It was hard work for some of the children, though most of them thought
of it as play, but they had spent long hours in drilling.
As I have told you, there was a real tree in the scene, and a house, and
the play was supposed to end with every one saying how happy he or she
was to be "Down on the Farm," when they all sang a song with those words
in it.
Everything went off very nicely. Bunny and Sue did even better in this
third act than in the first or second, and there was no little accident
like that with the pony and rooster.
They were coming to the climax of the third act. Sue was supposed to be
lost, and Bunny was supposed to hunt for her. He was to look everywhere,
and at last find her up in an apple tree--or what passed for an apple
tree--on the stage.
All went well until Sue slipped out of the farmhouse, ran to the apple
tree and climbed up in it to hide among the artificial branches. Then
Bunny started to pretend to look for her.

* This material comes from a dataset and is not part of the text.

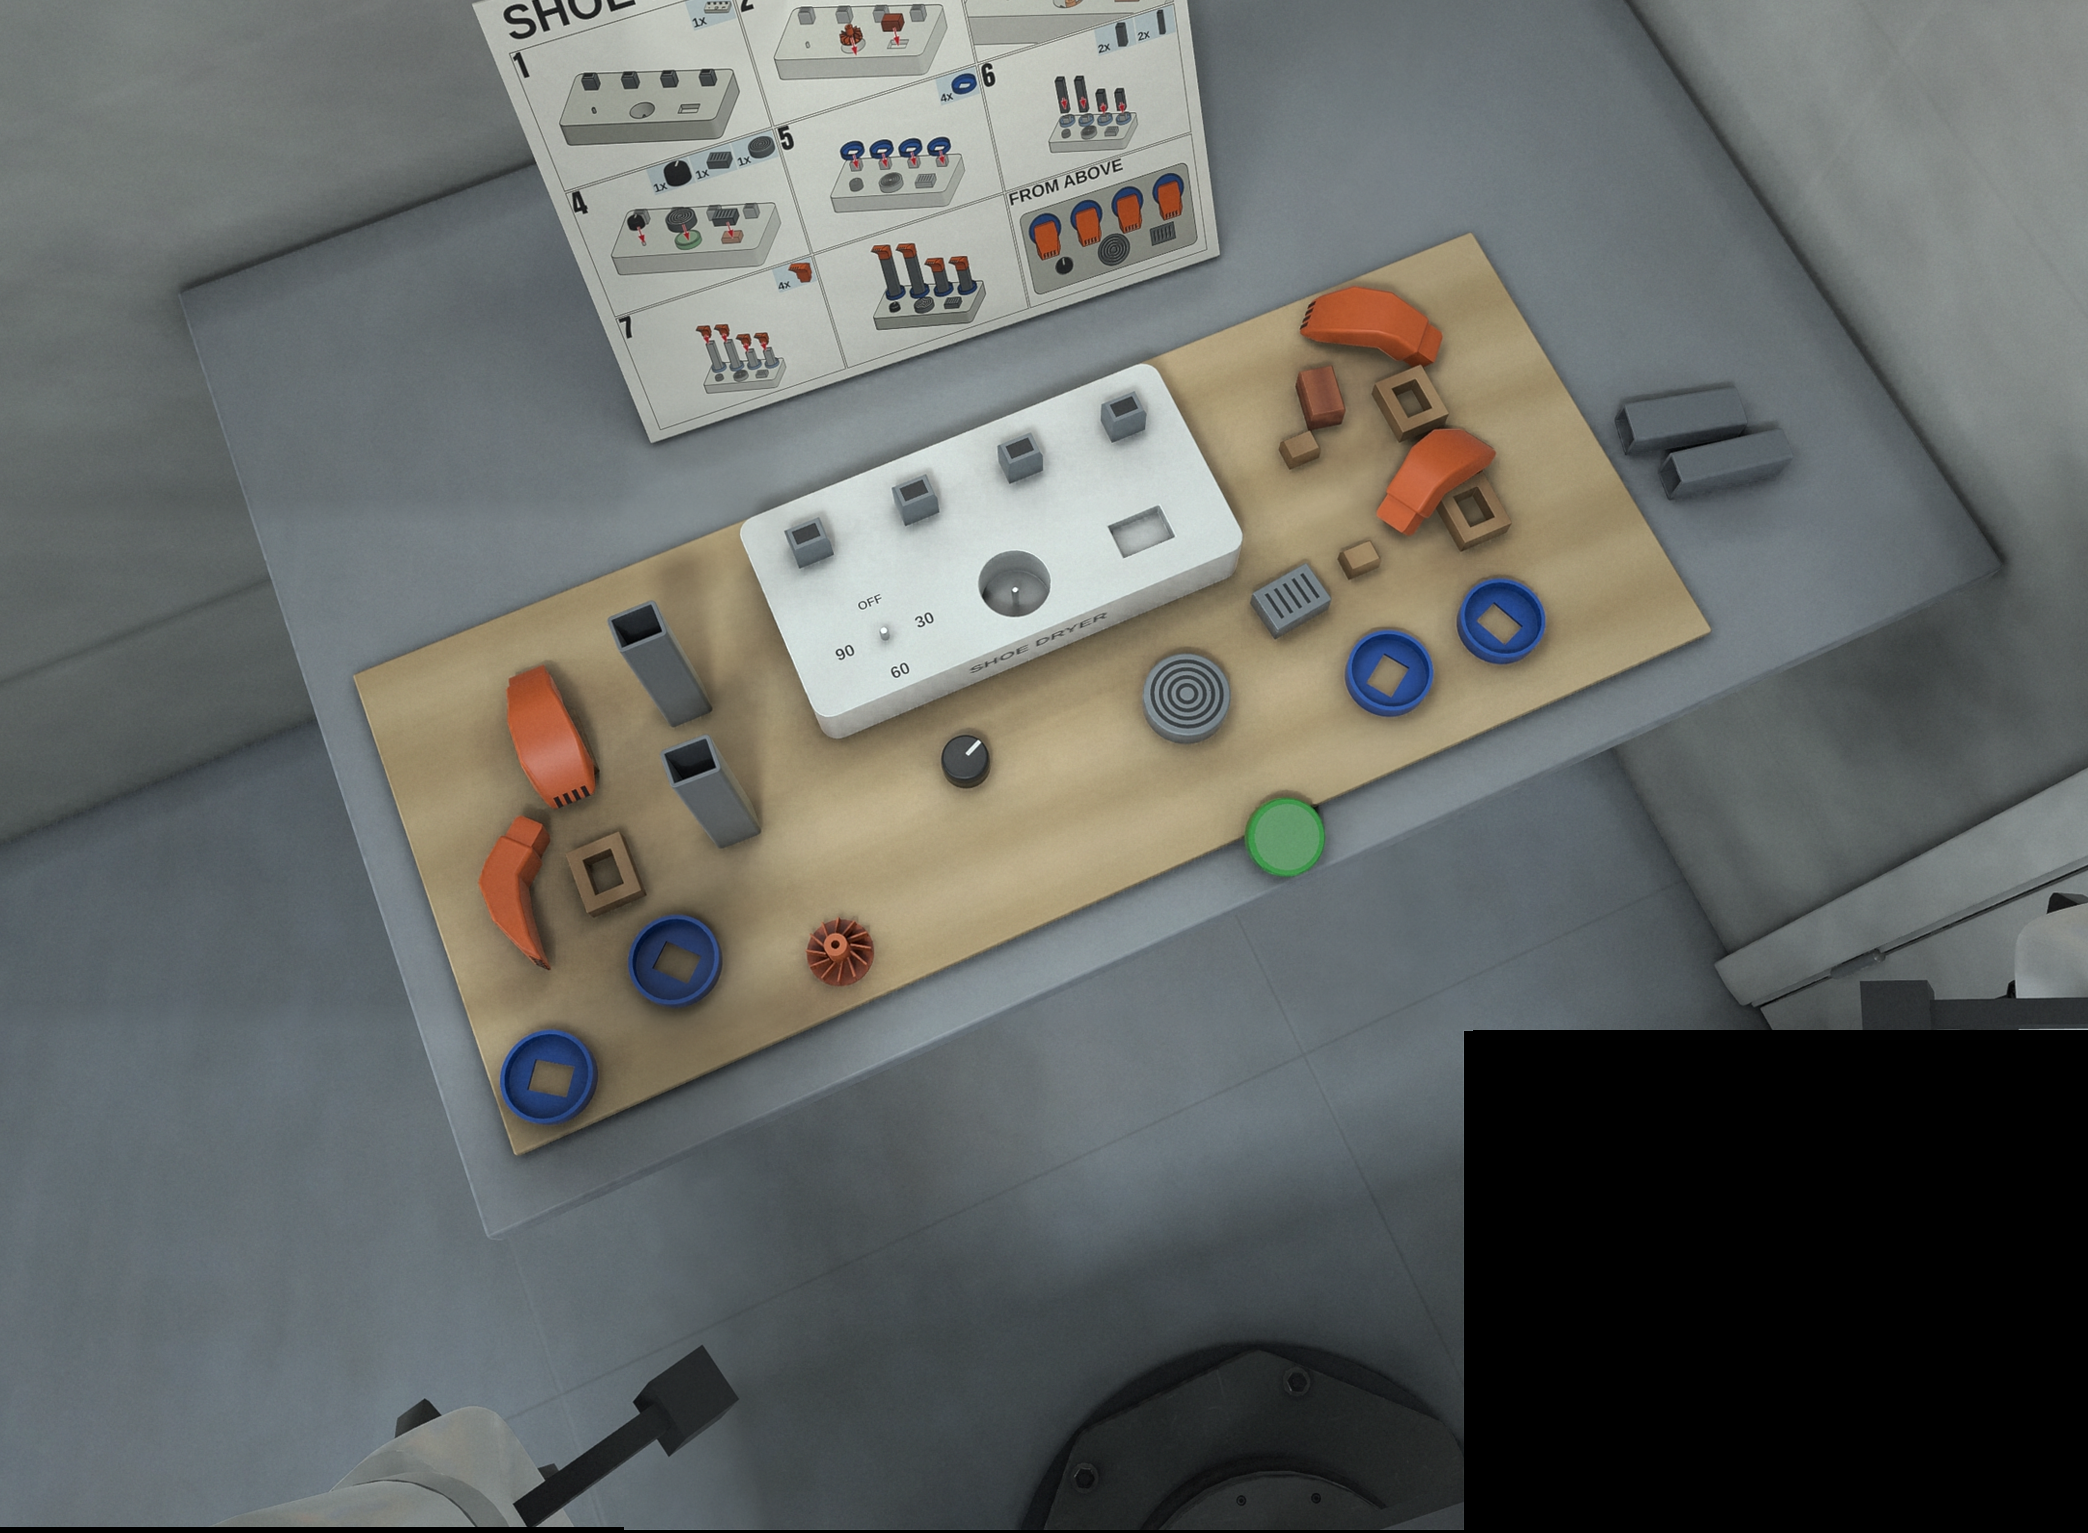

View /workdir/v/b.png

He stood under the tree, but
didn't let on he knew she was there, though of course he really did
know.
"I wonder where she can be?" he said aloud, just as he was supposed to
say in the play. "Where can she have hidden herself?"
And just then little Weejie Brewster piped up from where she was sitting
with her mother:
"Dere she is, Bunny! Dere's Sue hidin' up in de apper tree! I kin see
her 'egs stickin' out! She's in de tree, she is!"
Of course everybody burst out laughing at hearing this, but the play was
so near the end that what Weejie said did not spoil it.